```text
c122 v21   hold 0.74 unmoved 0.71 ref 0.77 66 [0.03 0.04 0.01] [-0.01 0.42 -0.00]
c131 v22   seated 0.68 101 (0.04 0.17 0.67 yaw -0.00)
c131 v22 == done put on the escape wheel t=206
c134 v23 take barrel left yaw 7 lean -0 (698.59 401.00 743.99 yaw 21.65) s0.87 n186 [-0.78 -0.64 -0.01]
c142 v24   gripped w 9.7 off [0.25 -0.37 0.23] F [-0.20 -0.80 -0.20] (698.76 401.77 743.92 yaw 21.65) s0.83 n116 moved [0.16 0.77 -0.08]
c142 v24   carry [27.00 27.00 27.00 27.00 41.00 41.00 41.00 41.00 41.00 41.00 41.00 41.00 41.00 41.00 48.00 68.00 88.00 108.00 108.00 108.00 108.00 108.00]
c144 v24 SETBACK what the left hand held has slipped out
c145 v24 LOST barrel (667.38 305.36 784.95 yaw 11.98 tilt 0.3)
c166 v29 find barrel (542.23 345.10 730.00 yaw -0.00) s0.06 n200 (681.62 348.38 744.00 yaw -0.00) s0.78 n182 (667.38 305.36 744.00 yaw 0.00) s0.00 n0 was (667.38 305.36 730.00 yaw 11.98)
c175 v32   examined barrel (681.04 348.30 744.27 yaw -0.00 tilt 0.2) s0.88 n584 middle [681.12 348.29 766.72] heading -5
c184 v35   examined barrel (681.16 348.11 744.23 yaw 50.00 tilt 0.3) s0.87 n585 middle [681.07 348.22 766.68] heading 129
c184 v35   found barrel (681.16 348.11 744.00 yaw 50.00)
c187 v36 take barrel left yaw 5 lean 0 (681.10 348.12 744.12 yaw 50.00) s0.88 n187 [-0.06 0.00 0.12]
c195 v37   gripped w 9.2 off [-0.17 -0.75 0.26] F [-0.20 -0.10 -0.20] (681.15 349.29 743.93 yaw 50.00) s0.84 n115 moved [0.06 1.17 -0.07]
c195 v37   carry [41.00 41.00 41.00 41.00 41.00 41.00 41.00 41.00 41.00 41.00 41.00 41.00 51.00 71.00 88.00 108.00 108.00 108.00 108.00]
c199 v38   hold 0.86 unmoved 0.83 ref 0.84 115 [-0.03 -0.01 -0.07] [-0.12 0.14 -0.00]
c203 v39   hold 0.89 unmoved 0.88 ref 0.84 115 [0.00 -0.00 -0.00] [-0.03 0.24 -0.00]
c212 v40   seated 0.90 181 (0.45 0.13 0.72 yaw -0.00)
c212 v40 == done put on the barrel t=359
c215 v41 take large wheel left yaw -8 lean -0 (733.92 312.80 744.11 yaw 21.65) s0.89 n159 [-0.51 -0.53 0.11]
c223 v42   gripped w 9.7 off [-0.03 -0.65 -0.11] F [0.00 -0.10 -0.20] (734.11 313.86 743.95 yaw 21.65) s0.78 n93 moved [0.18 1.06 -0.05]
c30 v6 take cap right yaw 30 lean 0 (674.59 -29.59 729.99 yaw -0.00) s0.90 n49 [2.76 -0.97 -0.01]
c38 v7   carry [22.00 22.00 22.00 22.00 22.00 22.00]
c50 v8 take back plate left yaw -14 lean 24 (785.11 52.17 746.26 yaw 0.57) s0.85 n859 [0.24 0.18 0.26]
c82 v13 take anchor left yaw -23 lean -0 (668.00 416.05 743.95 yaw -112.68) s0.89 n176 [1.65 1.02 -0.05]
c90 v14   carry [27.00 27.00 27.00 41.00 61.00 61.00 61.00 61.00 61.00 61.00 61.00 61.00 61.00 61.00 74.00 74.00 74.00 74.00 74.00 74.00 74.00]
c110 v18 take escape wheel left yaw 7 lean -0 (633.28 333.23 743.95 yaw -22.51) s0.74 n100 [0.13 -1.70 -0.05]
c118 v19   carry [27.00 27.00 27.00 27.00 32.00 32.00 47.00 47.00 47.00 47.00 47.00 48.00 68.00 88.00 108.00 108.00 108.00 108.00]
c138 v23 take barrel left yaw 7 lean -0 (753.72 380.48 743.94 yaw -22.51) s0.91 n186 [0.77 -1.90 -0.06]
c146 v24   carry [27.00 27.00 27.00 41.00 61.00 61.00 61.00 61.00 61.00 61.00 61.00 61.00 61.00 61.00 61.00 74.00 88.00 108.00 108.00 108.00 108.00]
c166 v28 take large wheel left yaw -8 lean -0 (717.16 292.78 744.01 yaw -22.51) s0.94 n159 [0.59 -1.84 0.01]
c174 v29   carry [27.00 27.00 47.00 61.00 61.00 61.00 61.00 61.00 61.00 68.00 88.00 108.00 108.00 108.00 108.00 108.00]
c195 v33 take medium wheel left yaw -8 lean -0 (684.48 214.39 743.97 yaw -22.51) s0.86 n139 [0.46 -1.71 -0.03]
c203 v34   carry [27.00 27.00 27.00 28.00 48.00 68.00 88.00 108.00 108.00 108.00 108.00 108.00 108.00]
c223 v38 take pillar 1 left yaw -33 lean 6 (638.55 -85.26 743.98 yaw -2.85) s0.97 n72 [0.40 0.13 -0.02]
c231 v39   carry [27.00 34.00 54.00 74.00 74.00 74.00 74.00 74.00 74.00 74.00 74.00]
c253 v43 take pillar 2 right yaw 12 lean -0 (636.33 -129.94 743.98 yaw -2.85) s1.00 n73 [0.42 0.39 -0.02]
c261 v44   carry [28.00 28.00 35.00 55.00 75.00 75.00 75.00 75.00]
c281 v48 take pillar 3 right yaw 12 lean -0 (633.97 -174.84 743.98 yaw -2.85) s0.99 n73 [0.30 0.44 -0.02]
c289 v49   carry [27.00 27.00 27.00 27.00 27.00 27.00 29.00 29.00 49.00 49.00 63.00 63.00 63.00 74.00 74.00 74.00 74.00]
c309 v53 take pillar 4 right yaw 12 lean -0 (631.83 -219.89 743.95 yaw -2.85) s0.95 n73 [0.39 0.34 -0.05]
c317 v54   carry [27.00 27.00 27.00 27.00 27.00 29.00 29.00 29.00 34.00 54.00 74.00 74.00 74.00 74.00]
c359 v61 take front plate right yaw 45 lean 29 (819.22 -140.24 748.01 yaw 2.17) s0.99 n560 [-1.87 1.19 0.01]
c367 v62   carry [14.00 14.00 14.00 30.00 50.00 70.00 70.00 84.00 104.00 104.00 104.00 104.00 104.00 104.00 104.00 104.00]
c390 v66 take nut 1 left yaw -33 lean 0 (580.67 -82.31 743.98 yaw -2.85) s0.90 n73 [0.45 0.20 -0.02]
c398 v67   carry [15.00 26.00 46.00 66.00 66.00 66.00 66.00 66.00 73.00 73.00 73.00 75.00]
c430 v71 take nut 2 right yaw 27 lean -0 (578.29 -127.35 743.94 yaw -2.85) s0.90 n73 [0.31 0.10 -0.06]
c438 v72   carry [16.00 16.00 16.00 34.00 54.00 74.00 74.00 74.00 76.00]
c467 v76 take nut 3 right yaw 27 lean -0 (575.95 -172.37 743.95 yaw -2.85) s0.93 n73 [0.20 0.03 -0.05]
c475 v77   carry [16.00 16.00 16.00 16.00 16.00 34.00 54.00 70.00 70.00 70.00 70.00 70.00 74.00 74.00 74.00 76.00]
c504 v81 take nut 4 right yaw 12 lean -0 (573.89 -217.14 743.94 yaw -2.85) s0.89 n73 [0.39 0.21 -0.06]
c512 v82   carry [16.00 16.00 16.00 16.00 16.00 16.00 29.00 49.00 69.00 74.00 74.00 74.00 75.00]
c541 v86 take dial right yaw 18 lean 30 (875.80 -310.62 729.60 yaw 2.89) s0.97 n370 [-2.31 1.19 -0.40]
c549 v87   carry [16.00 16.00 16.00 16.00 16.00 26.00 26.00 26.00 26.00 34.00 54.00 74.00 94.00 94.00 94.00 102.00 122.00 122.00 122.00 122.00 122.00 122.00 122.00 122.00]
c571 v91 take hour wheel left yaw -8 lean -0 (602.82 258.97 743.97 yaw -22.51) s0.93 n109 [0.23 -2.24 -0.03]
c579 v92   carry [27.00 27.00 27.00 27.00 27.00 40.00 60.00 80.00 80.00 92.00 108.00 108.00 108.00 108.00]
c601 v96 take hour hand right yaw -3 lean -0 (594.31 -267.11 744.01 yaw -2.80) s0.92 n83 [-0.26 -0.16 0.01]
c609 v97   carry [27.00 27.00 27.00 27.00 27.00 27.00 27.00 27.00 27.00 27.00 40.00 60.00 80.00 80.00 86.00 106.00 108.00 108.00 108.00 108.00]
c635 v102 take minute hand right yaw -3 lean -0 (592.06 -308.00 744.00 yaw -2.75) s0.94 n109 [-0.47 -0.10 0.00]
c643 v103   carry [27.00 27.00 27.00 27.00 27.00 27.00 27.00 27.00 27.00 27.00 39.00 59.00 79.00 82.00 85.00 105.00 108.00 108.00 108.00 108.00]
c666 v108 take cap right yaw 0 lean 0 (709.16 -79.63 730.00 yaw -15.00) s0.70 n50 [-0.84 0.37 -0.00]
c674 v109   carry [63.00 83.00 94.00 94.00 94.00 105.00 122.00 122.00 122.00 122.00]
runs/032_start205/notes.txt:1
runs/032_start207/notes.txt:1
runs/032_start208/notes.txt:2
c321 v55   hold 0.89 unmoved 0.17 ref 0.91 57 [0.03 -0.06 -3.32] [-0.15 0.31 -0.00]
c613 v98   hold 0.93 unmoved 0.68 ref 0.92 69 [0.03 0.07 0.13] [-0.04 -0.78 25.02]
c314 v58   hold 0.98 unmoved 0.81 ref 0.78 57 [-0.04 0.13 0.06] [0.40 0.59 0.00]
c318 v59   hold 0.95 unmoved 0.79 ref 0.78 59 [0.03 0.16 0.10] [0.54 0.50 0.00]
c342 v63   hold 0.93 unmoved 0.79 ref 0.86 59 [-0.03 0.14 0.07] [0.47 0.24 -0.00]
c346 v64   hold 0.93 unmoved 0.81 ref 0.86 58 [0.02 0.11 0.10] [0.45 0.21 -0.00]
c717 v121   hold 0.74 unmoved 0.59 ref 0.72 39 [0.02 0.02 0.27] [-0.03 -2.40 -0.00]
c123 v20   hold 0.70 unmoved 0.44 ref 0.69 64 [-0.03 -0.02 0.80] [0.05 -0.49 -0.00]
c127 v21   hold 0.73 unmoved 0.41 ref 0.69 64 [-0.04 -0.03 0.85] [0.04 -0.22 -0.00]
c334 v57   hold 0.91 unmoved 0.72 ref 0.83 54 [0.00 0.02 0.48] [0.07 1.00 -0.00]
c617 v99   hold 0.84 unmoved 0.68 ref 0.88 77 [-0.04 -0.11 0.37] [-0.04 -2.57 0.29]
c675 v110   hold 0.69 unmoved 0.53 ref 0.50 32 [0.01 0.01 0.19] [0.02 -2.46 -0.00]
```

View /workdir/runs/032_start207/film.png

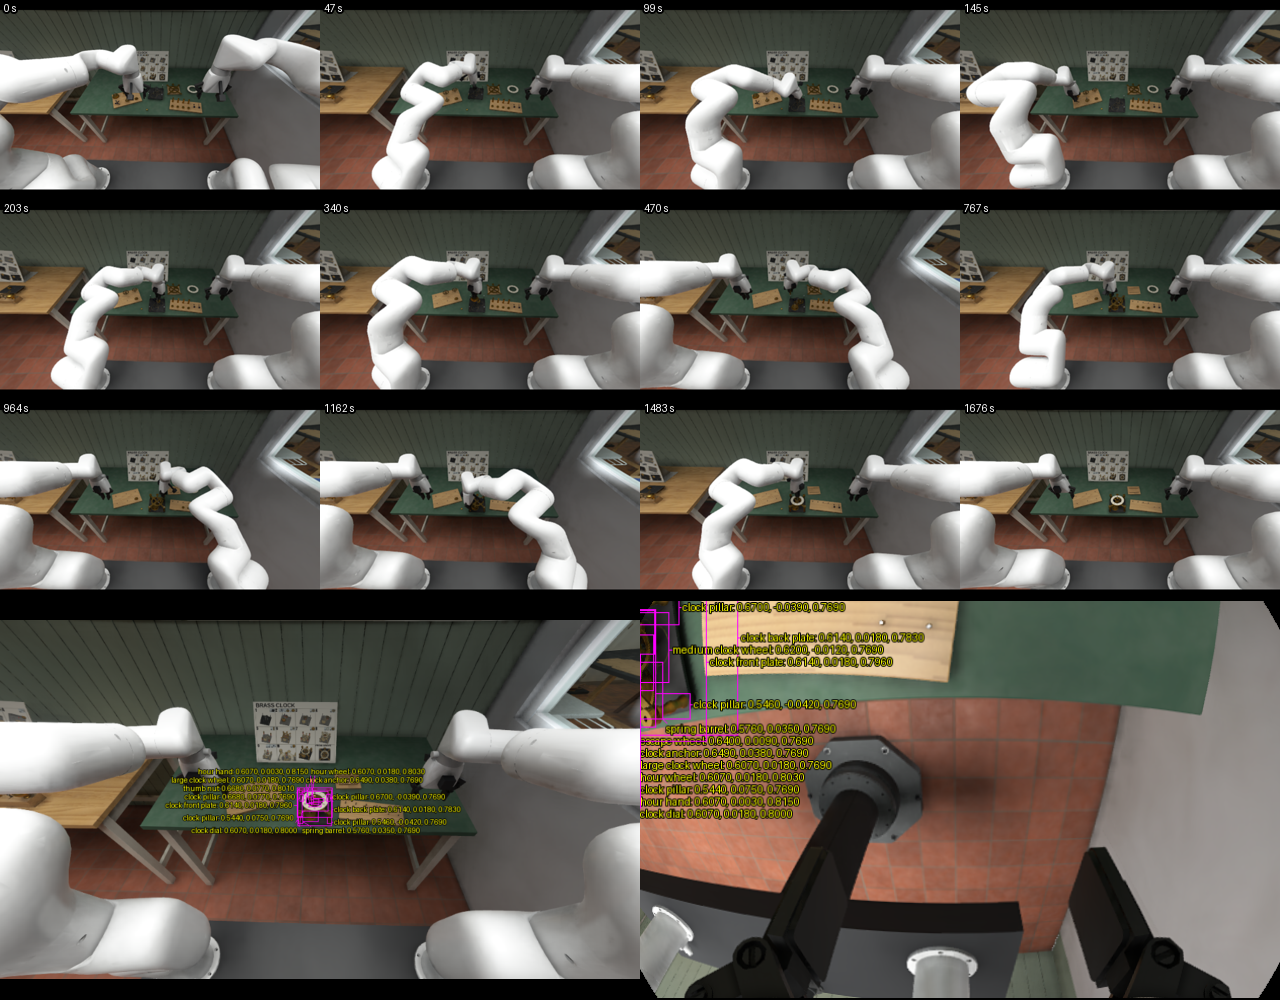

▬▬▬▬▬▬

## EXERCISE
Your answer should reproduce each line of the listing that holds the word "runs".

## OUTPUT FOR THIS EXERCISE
runs/032_start205/notes.txt:1
runs/032_start207/notes.txt:1
runs/032_start208/notes.txt:2
View /workdir/runs/032_start207/film.png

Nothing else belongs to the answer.